Study information

Analogue and Digital Electronics Design - 2021 entry

MODULE TITLEAnalogue and Digital Electronics Design CREDIT VALUE15
MODULE CODEECM2118 MODULE CONVENERProf Mustafa Aziz (Coordinator)
DURATION: TERM 1 2 3
DURATION: WEEKS 11 0 0
Number of Students Taking Module (anticipated) 24
DESCRIPTION - summary of the module content
Analogue and digital signals are found in all modern day technology, from mobile phones to  aircrafts. This practical, hands on module teaches you how to design, simulate, build and test real electronic systems.
 
You will get the chance to design electronic circuits using basic analogue and digital circuit building blocks, including transistor amplifiers, integrated circuit operational-amplifiers, filters, oscillators, counters, decoders, adders, latches and multiplexers.
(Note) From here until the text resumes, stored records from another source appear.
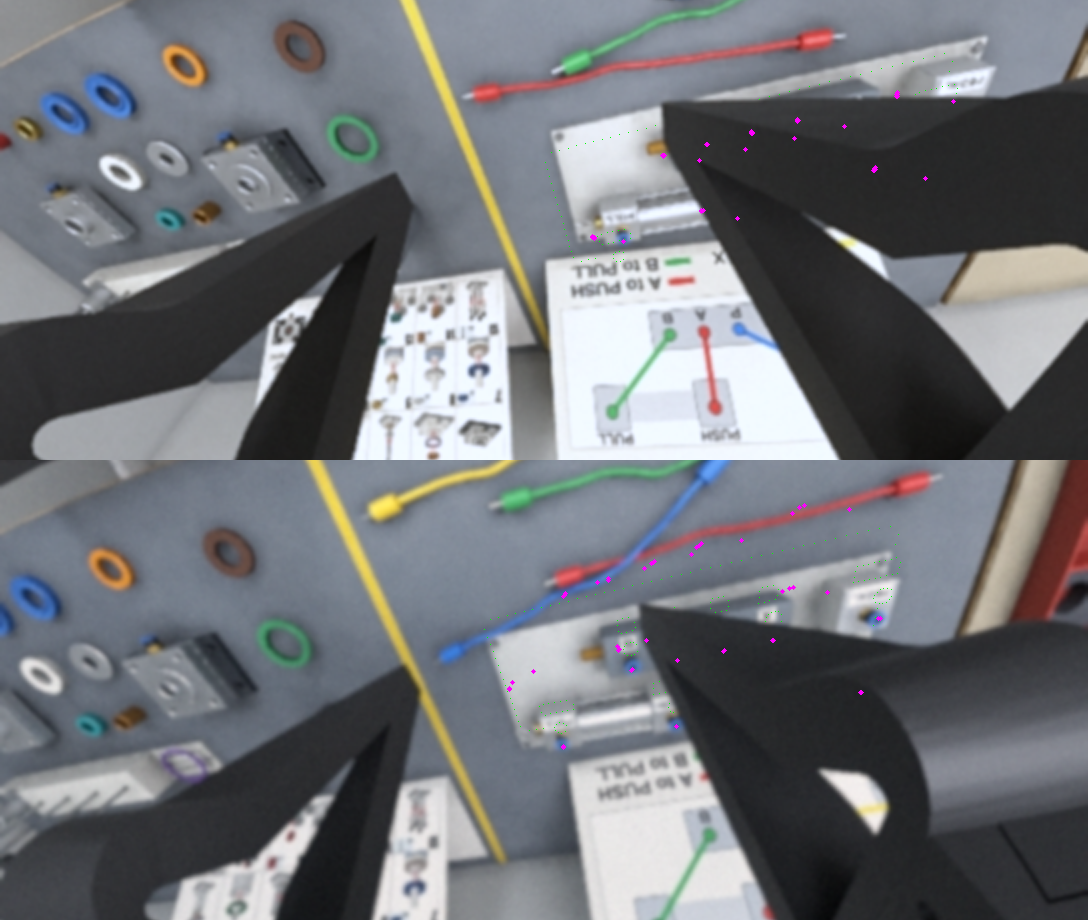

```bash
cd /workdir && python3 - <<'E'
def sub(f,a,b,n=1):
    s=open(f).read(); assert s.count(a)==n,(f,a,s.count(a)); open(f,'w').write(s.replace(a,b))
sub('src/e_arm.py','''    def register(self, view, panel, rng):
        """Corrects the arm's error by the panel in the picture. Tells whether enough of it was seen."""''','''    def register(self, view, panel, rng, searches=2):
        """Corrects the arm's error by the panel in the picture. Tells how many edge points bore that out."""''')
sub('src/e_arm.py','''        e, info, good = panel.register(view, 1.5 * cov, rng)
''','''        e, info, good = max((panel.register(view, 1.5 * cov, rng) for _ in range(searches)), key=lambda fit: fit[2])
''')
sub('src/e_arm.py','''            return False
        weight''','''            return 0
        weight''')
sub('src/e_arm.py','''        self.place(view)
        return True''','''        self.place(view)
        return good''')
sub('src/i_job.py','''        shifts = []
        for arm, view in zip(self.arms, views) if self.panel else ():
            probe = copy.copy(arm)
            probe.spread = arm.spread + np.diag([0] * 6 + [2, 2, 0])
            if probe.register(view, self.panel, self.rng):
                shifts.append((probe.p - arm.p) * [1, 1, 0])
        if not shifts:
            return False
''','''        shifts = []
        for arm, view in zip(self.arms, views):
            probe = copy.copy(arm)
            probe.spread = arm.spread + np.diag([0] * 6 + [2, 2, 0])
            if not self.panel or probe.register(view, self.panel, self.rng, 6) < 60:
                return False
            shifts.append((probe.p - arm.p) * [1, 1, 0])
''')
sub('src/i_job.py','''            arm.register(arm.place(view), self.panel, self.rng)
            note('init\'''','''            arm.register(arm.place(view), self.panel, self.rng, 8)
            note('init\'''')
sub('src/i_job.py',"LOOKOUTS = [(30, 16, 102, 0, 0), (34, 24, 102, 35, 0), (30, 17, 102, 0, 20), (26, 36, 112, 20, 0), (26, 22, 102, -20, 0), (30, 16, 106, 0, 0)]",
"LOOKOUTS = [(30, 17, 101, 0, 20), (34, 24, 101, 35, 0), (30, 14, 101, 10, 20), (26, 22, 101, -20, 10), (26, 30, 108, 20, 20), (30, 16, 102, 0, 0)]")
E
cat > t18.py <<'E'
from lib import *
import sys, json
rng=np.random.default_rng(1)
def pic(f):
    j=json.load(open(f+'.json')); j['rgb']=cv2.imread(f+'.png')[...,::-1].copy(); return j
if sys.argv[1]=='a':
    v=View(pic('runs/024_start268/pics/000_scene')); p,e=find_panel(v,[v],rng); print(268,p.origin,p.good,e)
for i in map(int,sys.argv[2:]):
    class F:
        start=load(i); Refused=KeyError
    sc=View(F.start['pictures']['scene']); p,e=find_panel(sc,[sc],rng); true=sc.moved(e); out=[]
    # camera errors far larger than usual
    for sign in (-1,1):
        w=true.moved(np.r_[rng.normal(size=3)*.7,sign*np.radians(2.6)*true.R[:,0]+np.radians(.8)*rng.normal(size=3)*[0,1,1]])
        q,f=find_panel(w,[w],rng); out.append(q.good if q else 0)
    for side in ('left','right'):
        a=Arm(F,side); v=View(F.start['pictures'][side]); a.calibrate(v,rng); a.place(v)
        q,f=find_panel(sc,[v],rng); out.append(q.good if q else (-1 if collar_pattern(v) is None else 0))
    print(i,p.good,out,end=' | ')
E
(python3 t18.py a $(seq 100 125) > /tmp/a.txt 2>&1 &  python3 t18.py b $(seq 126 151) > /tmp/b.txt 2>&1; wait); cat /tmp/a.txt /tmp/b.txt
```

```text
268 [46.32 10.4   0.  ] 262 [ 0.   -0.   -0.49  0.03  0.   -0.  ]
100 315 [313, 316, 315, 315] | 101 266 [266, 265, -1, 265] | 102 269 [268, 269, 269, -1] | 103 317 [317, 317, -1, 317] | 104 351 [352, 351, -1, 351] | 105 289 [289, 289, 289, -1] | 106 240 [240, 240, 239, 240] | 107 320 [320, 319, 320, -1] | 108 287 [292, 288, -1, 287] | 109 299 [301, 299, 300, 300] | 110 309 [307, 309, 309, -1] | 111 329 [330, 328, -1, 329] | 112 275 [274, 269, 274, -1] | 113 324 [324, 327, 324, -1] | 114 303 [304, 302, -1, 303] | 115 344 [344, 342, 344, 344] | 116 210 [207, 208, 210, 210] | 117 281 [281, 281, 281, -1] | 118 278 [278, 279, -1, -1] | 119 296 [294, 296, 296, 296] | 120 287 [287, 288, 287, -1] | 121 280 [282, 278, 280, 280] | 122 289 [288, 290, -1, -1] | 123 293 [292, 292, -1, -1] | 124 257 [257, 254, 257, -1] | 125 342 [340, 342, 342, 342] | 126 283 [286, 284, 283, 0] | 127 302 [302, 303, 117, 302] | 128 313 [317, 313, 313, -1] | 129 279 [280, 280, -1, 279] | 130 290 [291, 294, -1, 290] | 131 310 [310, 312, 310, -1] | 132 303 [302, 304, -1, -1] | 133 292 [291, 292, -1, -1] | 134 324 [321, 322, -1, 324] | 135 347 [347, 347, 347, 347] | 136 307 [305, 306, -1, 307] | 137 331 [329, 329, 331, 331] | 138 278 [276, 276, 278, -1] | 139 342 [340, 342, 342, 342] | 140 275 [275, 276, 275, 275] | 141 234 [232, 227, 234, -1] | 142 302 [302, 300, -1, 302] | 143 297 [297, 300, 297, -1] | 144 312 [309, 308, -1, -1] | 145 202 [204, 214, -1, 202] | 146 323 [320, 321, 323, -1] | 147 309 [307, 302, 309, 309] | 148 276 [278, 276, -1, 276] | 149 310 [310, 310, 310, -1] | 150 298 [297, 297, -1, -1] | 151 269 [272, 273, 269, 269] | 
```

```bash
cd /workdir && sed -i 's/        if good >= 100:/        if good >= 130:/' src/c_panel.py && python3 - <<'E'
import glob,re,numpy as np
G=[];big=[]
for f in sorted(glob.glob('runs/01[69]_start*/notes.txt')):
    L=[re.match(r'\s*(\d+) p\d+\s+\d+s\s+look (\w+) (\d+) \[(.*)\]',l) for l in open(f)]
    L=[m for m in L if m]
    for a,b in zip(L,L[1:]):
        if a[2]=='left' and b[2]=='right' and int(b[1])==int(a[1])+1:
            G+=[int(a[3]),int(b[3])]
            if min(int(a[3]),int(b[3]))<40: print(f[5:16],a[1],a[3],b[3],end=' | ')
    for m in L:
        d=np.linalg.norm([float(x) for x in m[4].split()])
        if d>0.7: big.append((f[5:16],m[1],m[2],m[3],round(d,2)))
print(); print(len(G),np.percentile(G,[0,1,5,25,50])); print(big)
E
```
Furthermore, you will devise complex digital systems using programmable logic, such as Field Programmable Gate Arrays (FPGAs). Finally, you will design a range of practical circuits, simulating their performance in modern electronics simulators (Multisim and HDL) and explore their hardware implementation.. You will also learn the fundamental concepts and practical aspects of printed circuit board (PCB) design.
 
Throughout the module, lecturers will use a variety of case studies to aid your learning, including the design of amplifiers, filters and synchronous counters.
 
Prerequisite module: ECM1102, ECM1106 or equivalent
 
 
 
AIMS - intentions of the module
The aim of this module is to help you build on your basic knowledge of electronic devices and components from preceding modules, and enable you to specify, design  and evaluate practical digital and analogue electronic circuits. Through lectures, problem sessions and case studies, you will learn about design concepts and techniques,  including the use of simulation tools (Multisim and Hardware Description Language) and prototyping (PCB design).
 
The module gives you the opportunity to build a strong foundation in electronic engineering design and processes to support your project work in subsequent years and in industry.
INTENDED LEARNING OUTCOMES (ILOs) (see assessment section below for how ILOs will be assessed)

 

This is a constituent module of one or more degree programmes which are accredited by a professional engineering institution under licence from the Engineering Council. The learning outcomes for this module have been mapped to the output standards required for an accredited programme, as listed in the current version of the Engineering Council’s ‘Accreditation of Higher Education Programmes’ document (AHEP-V3).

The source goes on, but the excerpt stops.